The man who mapped England's history

Helping to probe fossils from their hiding places was the Industrial Revolution which — thanks to a population explosion brought on by a decreasing death rate and increased fertility — led to the need for a rapid transportation system for both goods and people. Railways were proliferating; quarrying for limestone in order to make cement was expanding. Added to this was the rapidly growing mining industry. The result of this frenzy of activity was digging, lots of digging. And all of this digging was generating a prodigious number of fossil finds. The mass excavations also were bringing to light Earth's many layers of rock, one on top of the other. On closer scrutiny, it became apparent that these layers actually were a reliable record of time. Most rock is made gradually from either mud that settles and hardens or from lava that flows from a volcano. Because each layer of mud or lava gets deposited on top of older layers, rock strata are an easy-to-read chronicle of Earth's history. As one moves farther down, the rocks get older; as one moves up, they get younger.

This was easy enough for most people to understand. But what wasn't logical was the extreme thickness and depth of the rock record — many miles of layers on top of layers on top of layers — much longer than a few thousand years. The fossils themselves didn't seem to make any sense either. In the more recent layers, the fossilized creatures looked similar to modern species, but those nearer the bottom looked nothing like anything anyone had ever seen.

One reason the early geologists were finally able to start connecting the dots was the pioneering work of an obscure but single-minded canal surveyor named William Smith. Smith had had little formal education, but six years supervising the digging of the Somerset Canal in southwestern England in the mid-1790s had taught him a thing or two about rocks. The son of a farmer, who died when William was eight, Smith grew up collecting the "pundibs" that were strewn across his family's property. These pundibs, which made perfect marbles for Smith and his friends, were really ancient brachiopods, or marine invertebrates.

As a grown man, Smith became obsessed with the disguised underbelly of England. For instance, he noticed that each different kind of rock in a stack boasted its own particular kind of fossils — fossils not evident in any other layer. One layer of rock exposed a certain category of fossils and thereby a certain point in time. In particular, Smith was struck by how fossils in the layers were so often arranged in the same predictable pattern from top to bottom. Again and again, he came across the same sequences of fossils, even as he crisscrossed England on his meager salary. To Smith, it seemed that type of animal must have lived during a particular span of time, spans that overlapped into those of other animals. Soon he was able to go to any part of England and describe — without looking — the order in which rocks had been formed.

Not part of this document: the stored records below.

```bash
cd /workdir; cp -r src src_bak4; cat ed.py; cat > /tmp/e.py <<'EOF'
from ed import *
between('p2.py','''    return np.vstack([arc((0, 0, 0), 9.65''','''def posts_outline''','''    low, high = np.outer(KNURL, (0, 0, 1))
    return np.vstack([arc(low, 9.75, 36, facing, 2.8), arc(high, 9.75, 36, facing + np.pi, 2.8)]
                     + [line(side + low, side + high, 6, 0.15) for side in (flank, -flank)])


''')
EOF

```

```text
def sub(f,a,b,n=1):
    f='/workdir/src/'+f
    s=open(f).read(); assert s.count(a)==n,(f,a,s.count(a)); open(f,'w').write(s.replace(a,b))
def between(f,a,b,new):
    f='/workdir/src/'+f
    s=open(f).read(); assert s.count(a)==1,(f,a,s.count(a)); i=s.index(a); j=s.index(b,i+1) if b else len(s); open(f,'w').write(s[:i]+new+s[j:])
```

But Smith's biggest accomplishment was the composition of the first geological map of England, which appeared in 1815. The intricate map, beautifully painted by hand, was more than eight feet tall and nearly as wide. Yet it had taken Smith 16 years to get it published. Never a natural self-promoter, Smith found it hard to gain recognition for his groundbreaking geological work, especially among the upper classes. Even four years after the map's publication, he still hadn't been adequately compensated — or acknowledged. With his young wife spiraling toward insanity — and rumored to be a nymphomaniac — Smith ultimately found himself bankrupt and in a debtors' prison after his maps were copied and sold without his permission for lower prices than he was asking. Eventually he fled London for the north of England, where he roamed for ten long years in search of employment. It would be several years more before his accomplishments were rediscovered by the scientific establishment. Surviving financial hardship and the prejudices of the aristocrats, he was finally recognized as a pioneer in 1831, when he received the Geological Society's highest award, the Wollaston Medal.

Today Smith is considered to be among the first to recognize that fossils are really time markers in rock formations. And his map was the first to illustrate hundreds of millions of years of changing landscapes.

Excerpted from The Fossil Hunter by Shelley Emling. Copyright © 2009 by the author and reprinted by permission of Palgrave Macmillan, a division of Macmillan Publishers Limited. All rights reserved.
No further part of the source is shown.